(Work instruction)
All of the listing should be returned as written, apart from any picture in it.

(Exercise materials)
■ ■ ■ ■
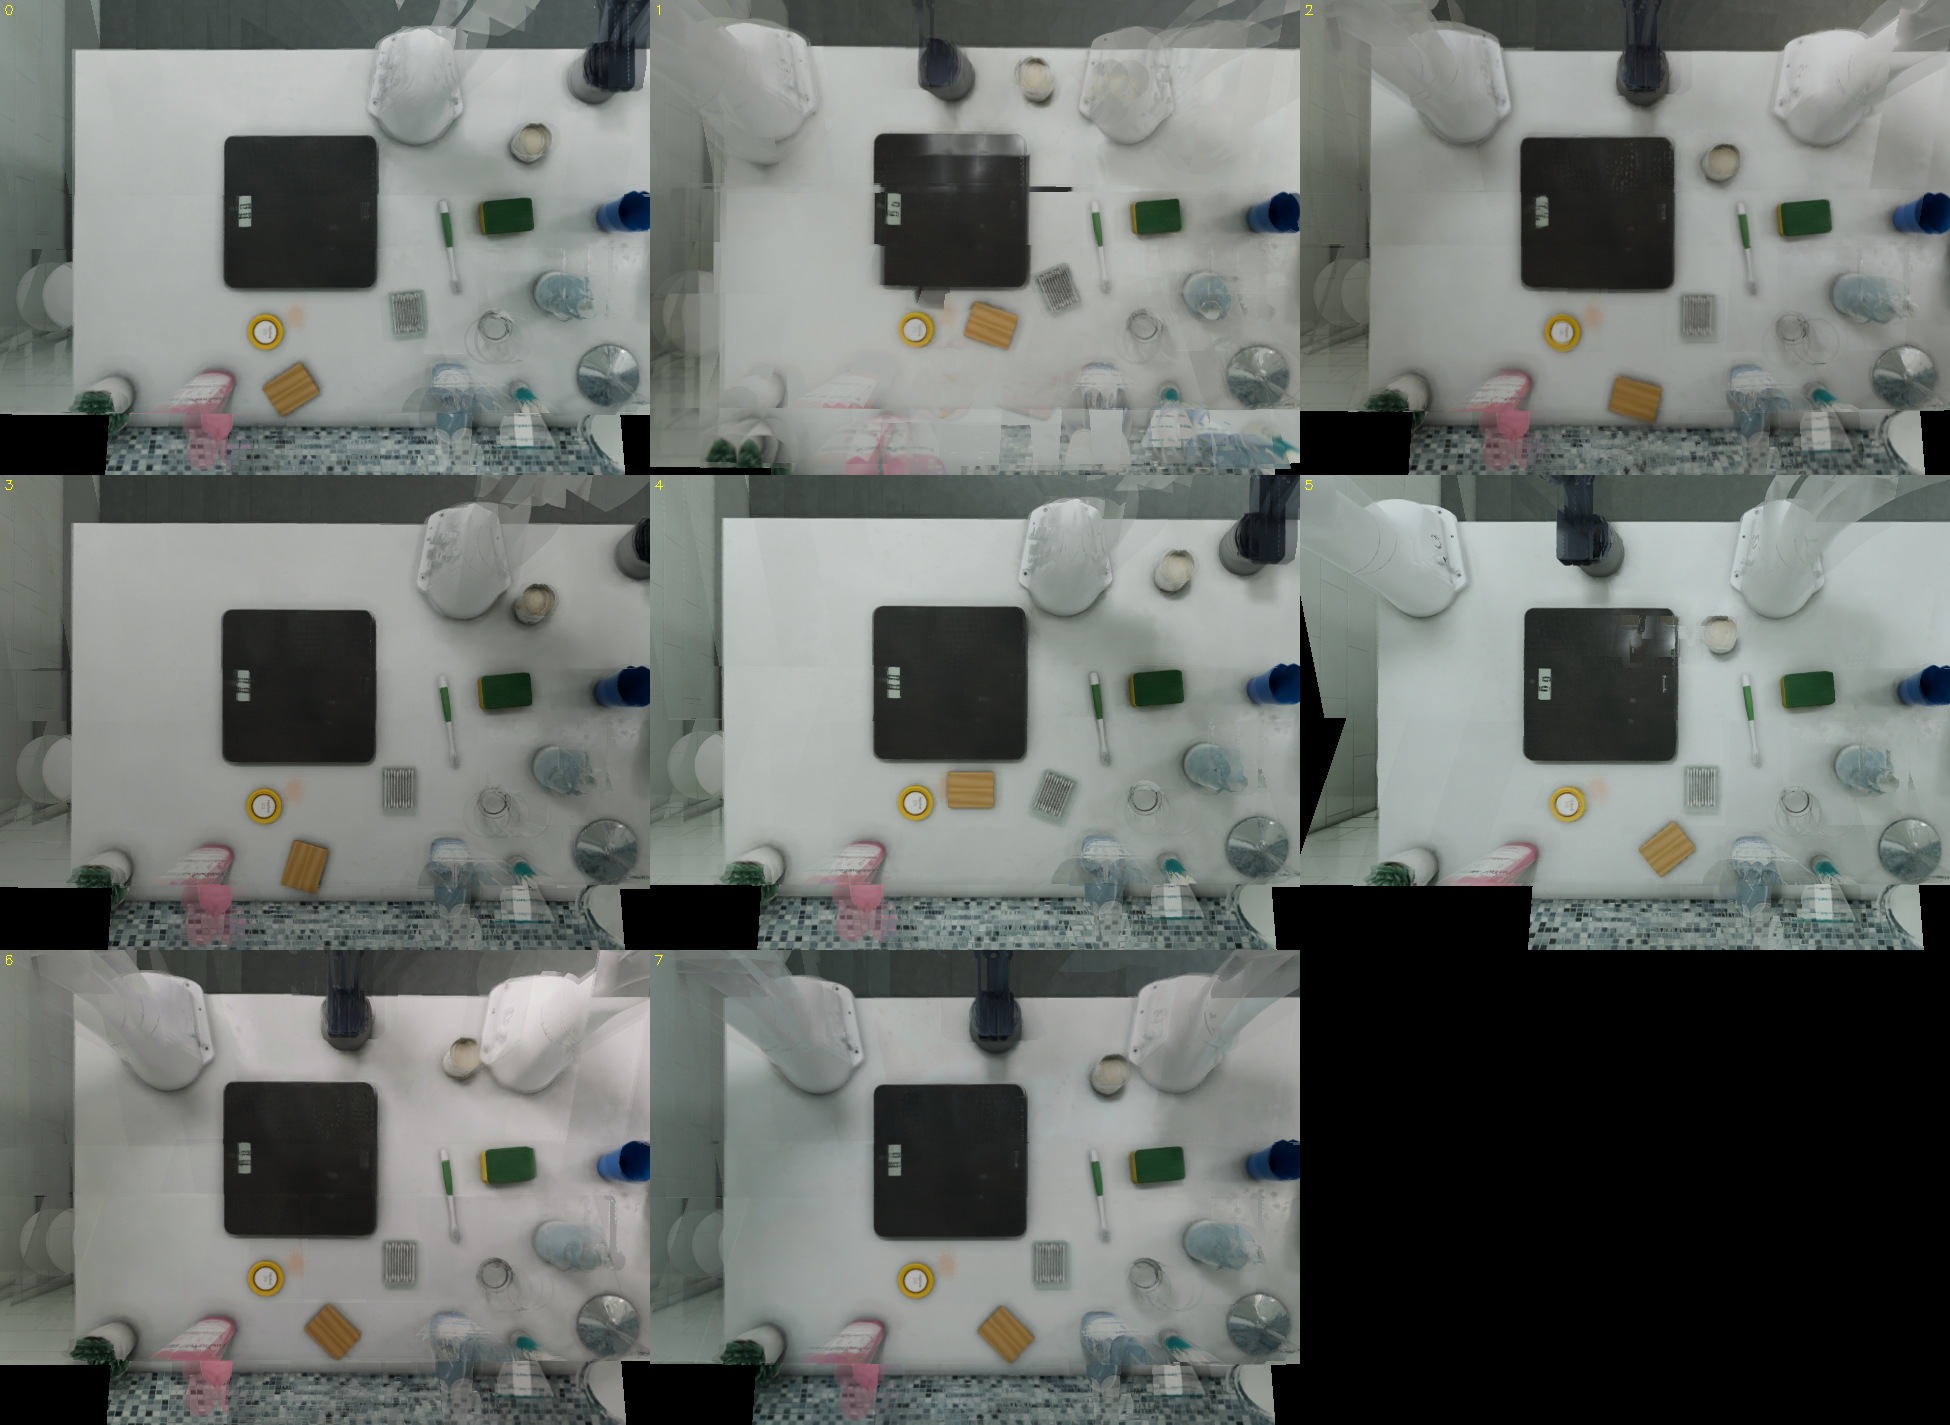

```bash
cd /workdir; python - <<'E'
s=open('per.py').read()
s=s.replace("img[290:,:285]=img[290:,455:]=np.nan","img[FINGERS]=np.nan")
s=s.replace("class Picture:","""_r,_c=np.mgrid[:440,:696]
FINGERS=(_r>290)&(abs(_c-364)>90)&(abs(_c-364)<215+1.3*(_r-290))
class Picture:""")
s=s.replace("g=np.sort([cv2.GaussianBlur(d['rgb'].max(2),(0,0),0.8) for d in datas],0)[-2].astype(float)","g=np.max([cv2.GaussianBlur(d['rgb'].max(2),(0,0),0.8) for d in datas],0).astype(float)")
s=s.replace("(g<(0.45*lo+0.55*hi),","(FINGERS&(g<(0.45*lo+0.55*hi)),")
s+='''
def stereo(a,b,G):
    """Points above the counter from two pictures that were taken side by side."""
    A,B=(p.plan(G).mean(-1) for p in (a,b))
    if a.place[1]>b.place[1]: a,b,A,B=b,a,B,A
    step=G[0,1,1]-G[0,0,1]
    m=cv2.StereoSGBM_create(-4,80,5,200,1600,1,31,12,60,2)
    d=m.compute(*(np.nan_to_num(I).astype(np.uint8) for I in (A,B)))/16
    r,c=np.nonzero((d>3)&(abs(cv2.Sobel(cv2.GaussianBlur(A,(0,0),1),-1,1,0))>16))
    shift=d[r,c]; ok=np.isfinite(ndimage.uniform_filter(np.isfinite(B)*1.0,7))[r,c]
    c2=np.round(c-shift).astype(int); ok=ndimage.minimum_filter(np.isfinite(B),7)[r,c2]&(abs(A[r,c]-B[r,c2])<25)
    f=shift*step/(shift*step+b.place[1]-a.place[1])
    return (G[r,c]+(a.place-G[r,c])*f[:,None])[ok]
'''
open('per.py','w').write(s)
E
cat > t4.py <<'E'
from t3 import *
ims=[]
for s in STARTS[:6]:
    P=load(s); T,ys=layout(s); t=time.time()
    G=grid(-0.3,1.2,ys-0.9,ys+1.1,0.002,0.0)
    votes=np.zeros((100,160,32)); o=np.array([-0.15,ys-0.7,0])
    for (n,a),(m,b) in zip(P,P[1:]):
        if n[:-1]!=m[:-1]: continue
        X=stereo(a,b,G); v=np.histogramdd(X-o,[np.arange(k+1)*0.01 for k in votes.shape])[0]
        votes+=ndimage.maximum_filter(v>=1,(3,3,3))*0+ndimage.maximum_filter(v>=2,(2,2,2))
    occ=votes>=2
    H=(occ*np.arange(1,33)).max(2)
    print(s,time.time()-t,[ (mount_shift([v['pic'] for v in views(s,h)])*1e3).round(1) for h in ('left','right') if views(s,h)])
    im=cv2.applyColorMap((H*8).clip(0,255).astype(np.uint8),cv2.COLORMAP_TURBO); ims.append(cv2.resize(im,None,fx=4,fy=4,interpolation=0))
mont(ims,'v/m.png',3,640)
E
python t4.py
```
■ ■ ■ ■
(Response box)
```bash
cd /workdir; python - <<'E'
s=open('per.py').read()
s=s.replace("img[290:,:285]=img[290:,455:]=np.nan","img[FINGERS]=np.nan")
s=s.replace("class Picture:","""_r,_c=np.mgrid[:440,:696]
FINGERS=(_r>290)&(abs(_c-364)>90)&(abs(_c-364)<215+1.3*(_r-290))
class Picture:""")
s=s.replace("g=np.sort([cv2.GaussianBlur(d['rgb'].max(2),(0,0),0.8) for d in datas],0)[-2].astype(float)","g=np.max([cv2.GaussianBlur(d['rgb'].max(2),(0,0),0.8) for d in datas],0).astype(float)")
s=s.replace("(g<(0.45*lo+0.55*hi),","(FINGERS&(g<(0.45*lo+0.55*hi)),")
s+='''
def stereo(a,b,G):
    """Points above the counter from two pictures that were taken side by side."""
    A,B=(p.plan(G).mean(-1) for p in (a,b))
    if a.place[1]>b.place[1]: a,b,A,B=b,a,B,A
    step=G[0,1,1]-G[0,0,1]
    m=cv2.StereoSGBM_create(-4,80,5,200,1600,1,31,12,60,2)
    d=m.compute(*(np.nan_to_num(I).astype(np.uint8) for I in (A,B)))/16
    r,c=np.nonzero((d>3)&(abs(cv2.Sobel(cv2.GaussianBlur(A,(0,0),1),-1,1,0))>16))
    shift=d[r,c]; ok=np.isfinite(ndimage.uniform_filter(np.isfinite(B)*1.0,7))[r,c]
    c2=np.round(c-shift).astype(int); ok=ndimage.minimum_filter(np.isfinite(B),7)[r,c2]&(abs(A[r,c]-B[r,c2])<25)
    f=shift*step/(shift*step+b.place[1]-a.place[1])
    return (G[r,c]+(a.place-G[r,c])*f[:,None])[ok]
'''
open('per.py','w').write(s)
E
cat > t4.py <<'E'
from t3 import *
ims=[]
for s in STARTS[:6]:
    P=load(s); T,ys=layout(s); t=time.time()
    G=grid(-0.3,1.2,ys-0.9,ys+1.1,0.002,0.0)
    votes=np.zeros((100,160,32)); o=np.array([-0.15,ys-0.7,0])
    for (n,a),(m,b) in zip(P,P[1:]):
        if n[:-1]!=m[:-1]: continue
        X=stereo(a,b,G); v=np.histogramdd(X-o,[np.arange(k+1)*0.01 for k in votes.shape])[0]
        votes+=ndimage.maximum_filter(v>=1,(3,3,3))*0+ndimage.maximum_filter(v>=2,(2,2,2))
    occ=votes>=2
    H=(occ*np.arange(1,33)).max(2)
    print(s,time.time()-t,[ (mount_shift([v['pic'] for v in views(s,h)])*1e3).round(1) for h in ('left','right') if views(s,h)])
    im=cv2.applyColorMap((H*8).clip(0,255).astype(np.uint8),cv2.COLORMAP_TURBO); ims.append(cv2.resize(im,None,fx=4,fy=4,interpolation=0))
mont(ims,'v/m.png',3,640)
E
python t4.py
```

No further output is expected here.